I was out cold for over 2 hours before coming round face down on the carpet. I managed to summon enough strength to crawl to the fire and turn it off, then I crawled down the stairs to cool, fresh air on the first floor landing. Then I blacked out again...
After another couple of hours I came round again and recovered enough to get to my feet and go upstairs (holding my breath), open the attic window, and retreat to safety again.
I think what saved me was probably a pocket of clean air below a roomful of carbon monoxide. Nobody else lives in the house. If I hadn't come round, I'd have died there on the floor before anybody even realised that there was anything wrong.

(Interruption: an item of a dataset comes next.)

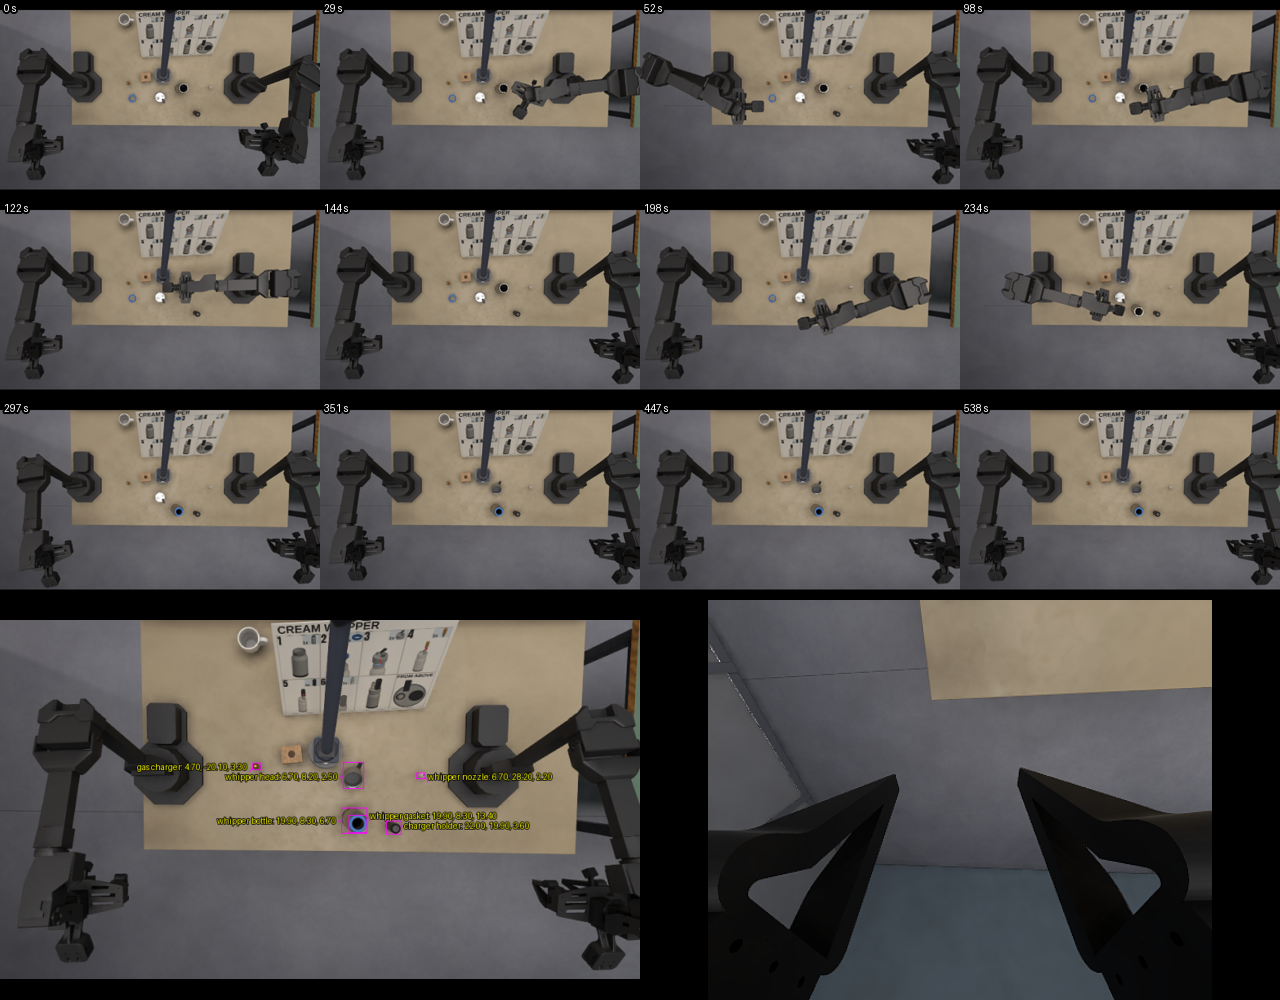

The poisoning has left its mark on me. For months afterwards I was slurring and mixing up my words. My sister asked me if I was drunk when I rang her to tell her what had happened because she couldn't make sense of what I was saying. I now suffer from severe motion sickness. I have to double-check everything I type because phantom and rhyming words appear without me meaning to put them there. For a few months, I wasn't confident that I knew the names of my family members. Even now, I struggle with the names of some forum members that I've met on several occasions. I can't concentrate for long periods of time. I feel as though I have a permanent hangover. I gave up drinking for over a year and it didn't go away, so it's definitely not just due to my beer intake!
That fire...
It turned out that the idiot who'd installed it had done a real botch-job. (S)He had bricked up the top of the fireplace without putting a lintel in! The bricks were literally just hanging there by the mortar above and to the sides of them. They had then plastered over the bricks and installed the gas fire. It looked perfectly okay.
Over the years, the inevitable had happened. The brickwork had started to sag and the plaster had cracked. When I examined the fire after my poisoning, I could see where a big chunk of plaster had broken off and fallen down the back of the fire, exposing a gap through to the flue big enough to slide a rolled-up newspaper through. The hot gasses from the back of the wire** had been venting straight into the room.
(** There you go - I typed 'wire' instead of 'fire' - the 'w' key is not adjacent to the 'f' key so why did I do that?)
That's enough waffle - learn from my experience and don't do it the hard way -
- Fit CO detectors and check them regularly.
- Have your gas appliances serviced regularly.
- Don't put off the first two!
PS I'm convinced that I've written all this before but I can't find it anywhere on CycleChat or BikeRadar. Perhaps it was on the old C+ forum, or maybe it's just my CO-addled brain playing tricks on me!